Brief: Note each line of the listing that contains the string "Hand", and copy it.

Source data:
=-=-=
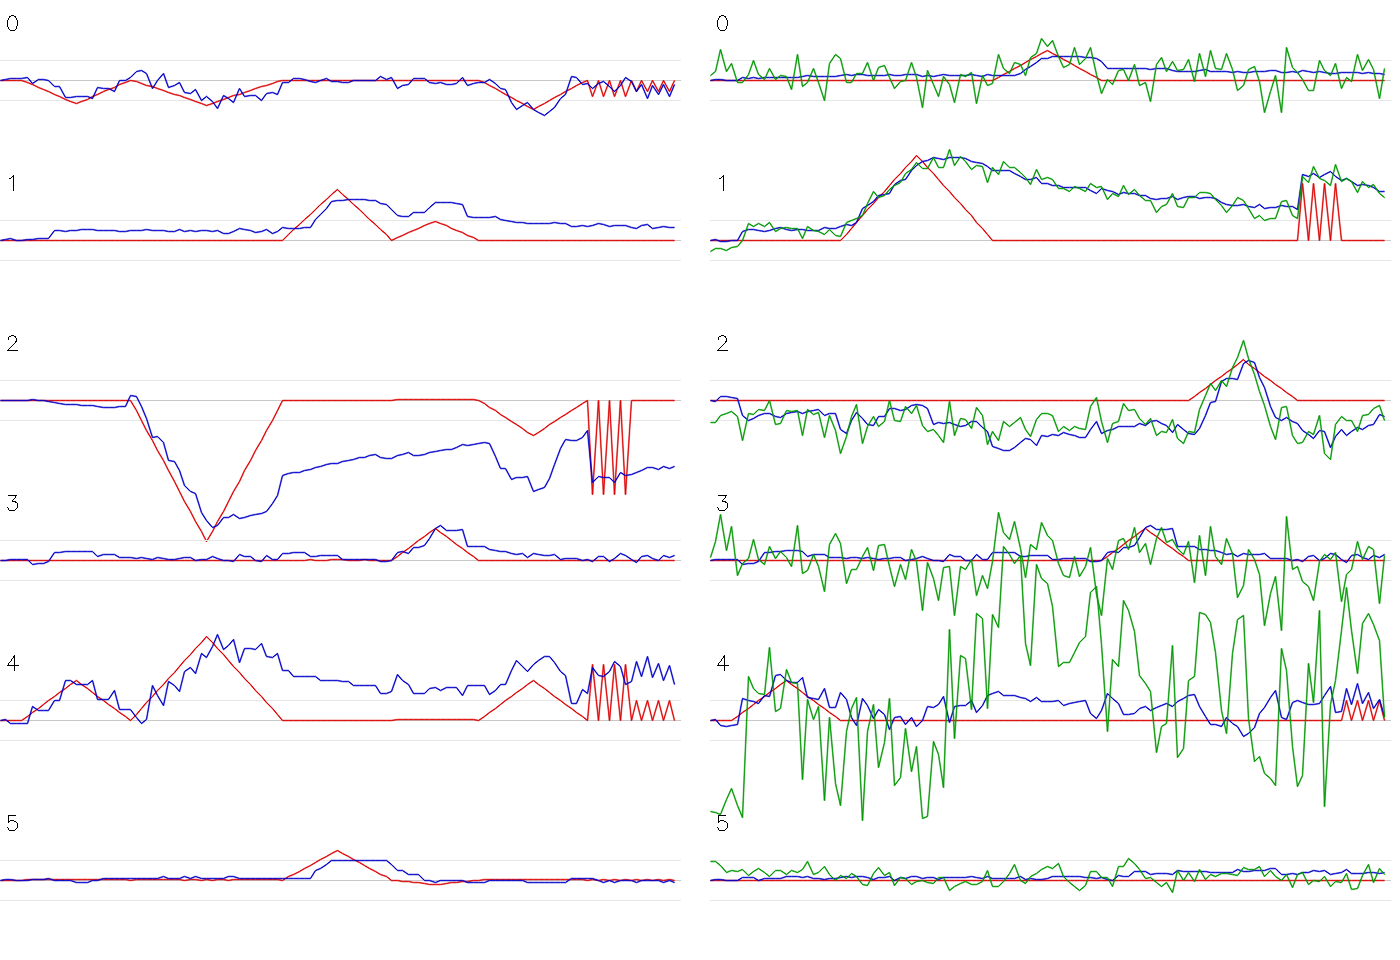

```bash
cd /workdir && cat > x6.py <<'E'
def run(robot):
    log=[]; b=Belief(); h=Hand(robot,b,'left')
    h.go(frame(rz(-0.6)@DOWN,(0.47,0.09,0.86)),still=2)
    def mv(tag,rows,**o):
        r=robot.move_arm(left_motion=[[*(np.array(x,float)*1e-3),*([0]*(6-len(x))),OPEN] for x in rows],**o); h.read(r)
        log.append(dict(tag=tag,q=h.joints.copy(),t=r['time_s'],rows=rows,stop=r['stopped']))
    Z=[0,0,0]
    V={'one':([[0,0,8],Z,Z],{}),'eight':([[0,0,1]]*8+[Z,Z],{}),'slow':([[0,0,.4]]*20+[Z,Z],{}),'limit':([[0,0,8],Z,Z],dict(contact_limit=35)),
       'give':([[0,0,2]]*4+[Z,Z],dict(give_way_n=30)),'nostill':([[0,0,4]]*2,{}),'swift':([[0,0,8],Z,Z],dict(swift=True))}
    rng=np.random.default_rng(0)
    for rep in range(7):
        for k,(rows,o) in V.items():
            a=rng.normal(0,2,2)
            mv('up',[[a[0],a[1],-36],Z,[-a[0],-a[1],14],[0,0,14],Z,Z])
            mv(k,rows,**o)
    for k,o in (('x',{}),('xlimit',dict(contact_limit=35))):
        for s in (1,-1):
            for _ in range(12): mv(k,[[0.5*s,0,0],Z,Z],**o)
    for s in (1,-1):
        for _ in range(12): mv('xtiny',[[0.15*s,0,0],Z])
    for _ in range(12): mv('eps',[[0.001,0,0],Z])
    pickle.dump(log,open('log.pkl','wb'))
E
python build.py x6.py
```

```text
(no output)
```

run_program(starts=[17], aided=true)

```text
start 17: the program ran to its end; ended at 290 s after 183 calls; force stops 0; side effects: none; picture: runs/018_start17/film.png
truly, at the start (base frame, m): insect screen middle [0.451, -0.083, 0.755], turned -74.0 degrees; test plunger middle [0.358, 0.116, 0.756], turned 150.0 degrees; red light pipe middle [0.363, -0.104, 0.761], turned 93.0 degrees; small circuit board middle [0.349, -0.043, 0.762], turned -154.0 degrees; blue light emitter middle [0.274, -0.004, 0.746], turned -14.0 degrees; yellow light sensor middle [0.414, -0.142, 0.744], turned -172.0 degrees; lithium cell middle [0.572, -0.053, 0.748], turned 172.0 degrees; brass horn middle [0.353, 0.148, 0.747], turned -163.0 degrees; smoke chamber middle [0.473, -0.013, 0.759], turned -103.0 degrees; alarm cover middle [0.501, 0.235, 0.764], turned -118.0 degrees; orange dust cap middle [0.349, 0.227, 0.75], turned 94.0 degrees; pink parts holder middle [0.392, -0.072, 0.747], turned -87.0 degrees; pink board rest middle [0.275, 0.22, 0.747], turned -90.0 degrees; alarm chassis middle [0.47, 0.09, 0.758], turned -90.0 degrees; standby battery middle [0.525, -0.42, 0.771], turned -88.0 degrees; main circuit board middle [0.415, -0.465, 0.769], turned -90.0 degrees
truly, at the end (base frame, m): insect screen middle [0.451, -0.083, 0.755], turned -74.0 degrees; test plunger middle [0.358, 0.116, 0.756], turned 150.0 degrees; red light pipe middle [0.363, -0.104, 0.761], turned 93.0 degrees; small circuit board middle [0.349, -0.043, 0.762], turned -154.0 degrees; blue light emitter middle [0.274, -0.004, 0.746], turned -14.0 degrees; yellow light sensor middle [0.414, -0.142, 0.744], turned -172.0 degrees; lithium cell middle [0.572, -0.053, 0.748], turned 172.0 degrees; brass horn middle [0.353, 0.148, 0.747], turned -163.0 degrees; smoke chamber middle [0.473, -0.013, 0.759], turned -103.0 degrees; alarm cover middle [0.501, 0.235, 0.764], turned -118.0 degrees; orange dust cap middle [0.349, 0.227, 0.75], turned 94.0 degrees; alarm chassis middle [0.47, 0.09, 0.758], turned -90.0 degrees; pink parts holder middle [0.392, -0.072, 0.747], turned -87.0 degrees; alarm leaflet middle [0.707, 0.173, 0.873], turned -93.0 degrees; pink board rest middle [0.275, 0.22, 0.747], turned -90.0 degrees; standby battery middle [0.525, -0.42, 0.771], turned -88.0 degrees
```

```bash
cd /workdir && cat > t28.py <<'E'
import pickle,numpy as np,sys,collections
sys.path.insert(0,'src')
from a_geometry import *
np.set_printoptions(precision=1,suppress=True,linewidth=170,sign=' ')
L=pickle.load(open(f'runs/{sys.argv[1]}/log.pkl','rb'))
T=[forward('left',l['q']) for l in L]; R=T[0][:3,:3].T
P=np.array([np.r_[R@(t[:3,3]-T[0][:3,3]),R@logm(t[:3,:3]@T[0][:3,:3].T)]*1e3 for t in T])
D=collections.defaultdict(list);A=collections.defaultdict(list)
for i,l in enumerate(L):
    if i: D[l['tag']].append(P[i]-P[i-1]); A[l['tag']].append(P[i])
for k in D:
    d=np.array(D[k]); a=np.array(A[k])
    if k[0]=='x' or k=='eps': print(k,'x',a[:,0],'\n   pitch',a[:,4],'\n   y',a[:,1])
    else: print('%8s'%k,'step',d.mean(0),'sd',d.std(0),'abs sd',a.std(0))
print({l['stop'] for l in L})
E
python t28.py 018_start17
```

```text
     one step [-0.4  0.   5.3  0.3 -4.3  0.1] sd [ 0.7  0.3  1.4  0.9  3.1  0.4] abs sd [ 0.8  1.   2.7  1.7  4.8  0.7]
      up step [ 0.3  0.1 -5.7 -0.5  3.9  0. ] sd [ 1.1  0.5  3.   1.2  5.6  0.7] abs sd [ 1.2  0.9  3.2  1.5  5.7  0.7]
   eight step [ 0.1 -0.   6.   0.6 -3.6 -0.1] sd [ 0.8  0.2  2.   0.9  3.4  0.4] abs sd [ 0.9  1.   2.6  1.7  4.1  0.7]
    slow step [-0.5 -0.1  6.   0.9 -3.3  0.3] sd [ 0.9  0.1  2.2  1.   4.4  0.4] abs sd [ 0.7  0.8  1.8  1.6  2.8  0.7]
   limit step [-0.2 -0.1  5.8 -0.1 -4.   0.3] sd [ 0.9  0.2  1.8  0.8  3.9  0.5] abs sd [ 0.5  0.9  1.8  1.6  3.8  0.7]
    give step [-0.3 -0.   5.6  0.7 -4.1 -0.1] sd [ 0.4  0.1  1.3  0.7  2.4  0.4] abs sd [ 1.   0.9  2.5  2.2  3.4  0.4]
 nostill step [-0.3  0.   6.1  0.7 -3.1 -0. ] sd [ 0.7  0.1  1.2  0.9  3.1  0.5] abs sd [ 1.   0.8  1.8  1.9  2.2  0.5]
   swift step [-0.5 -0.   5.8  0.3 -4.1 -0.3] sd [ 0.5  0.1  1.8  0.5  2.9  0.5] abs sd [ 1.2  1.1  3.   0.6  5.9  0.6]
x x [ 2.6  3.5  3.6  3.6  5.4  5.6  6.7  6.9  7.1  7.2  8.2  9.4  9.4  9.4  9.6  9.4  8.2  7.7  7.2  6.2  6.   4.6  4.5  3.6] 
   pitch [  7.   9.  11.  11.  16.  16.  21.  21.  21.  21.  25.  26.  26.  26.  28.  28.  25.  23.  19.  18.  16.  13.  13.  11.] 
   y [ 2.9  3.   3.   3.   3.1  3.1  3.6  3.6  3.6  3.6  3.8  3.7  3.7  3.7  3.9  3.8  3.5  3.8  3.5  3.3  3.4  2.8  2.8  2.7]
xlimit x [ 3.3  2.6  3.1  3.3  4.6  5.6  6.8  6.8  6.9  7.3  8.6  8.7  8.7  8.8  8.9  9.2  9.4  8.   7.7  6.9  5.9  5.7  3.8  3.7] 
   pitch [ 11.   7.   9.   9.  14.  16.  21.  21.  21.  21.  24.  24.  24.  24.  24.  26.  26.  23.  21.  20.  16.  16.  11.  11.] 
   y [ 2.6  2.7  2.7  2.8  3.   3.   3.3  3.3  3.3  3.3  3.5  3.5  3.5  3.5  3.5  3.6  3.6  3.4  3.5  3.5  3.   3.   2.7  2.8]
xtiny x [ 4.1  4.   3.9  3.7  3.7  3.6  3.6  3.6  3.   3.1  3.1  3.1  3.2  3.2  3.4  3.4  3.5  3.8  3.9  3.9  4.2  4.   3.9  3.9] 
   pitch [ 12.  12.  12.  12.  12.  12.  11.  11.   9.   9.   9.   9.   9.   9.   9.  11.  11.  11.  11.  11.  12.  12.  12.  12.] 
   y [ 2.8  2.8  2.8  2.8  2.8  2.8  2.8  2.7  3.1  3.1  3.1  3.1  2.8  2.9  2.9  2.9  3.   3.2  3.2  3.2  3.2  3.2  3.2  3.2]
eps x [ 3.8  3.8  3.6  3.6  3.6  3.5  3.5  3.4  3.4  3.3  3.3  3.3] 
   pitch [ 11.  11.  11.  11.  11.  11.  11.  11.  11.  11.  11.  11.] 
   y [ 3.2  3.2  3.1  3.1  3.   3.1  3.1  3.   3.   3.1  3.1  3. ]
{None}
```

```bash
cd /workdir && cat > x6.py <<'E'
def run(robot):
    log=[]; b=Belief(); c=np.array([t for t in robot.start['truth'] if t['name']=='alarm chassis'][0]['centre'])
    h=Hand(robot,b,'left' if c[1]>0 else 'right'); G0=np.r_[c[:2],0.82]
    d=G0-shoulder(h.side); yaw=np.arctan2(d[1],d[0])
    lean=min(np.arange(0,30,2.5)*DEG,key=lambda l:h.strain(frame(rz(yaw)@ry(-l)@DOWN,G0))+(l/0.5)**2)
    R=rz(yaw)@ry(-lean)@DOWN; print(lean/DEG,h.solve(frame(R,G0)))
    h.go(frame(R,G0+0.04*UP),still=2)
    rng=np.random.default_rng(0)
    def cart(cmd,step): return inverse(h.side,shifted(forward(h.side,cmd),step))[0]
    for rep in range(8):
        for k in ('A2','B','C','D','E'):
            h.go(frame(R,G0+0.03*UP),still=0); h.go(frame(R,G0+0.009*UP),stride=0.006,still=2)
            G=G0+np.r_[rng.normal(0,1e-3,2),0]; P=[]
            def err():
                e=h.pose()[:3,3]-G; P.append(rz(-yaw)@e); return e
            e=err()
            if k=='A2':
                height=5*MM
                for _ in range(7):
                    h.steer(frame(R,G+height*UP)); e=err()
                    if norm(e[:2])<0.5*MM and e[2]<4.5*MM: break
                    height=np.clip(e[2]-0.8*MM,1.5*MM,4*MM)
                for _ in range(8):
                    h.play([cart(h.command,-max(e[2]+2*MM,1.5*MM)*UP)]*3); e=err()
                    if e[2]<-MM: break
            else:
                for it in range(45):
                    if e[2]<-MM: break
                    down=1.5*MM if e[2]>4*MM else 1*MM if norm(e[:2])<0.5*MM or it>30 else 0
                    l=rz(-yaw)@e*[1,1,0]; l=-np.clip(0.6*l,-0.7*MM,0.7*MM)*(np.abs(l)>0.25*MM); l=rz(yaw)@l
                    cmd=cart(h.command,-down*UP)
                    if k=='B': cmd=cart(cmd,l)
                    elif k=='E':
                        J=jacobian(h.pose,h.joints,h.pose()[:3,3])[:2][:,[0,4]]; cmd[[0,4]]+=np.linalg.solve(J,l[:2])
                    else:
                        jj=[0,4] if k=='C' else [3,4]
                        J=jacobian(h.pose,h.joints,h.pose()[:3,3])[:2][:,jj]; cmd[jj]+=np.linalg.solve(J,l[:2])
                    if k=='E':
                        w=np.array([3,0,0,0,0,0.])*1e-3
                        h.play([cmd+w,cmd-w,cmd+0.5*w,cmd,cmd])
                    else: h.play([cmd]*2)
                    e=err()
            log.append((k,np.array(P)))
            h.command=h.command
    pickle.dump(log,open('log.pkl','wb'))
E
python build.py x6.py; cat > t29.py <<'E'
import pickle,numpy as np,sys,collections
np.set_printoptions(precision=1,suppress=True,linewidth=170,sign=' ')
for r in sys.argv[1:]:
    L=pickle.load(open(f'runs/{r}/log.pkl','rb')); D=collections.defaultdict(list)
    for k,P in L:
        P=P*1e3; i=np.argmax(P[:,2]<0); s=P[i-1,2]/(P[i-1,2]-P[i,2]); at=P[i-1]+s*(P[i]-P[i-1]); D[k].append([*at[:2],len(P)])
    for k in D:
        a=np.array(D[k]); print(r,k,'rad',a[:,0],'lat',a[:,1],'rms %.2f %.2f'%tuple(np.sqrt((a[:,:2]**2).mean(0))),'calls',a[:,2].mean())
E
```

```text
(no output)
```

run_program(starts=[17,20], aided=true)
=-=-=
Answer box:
    log=[]; b=Belief(); h=Hand(robot,b,'left')
    h=Hand(robot,b,'left' if c[1]>0 else 'right'); G0=np.r_[c[:2],0.82]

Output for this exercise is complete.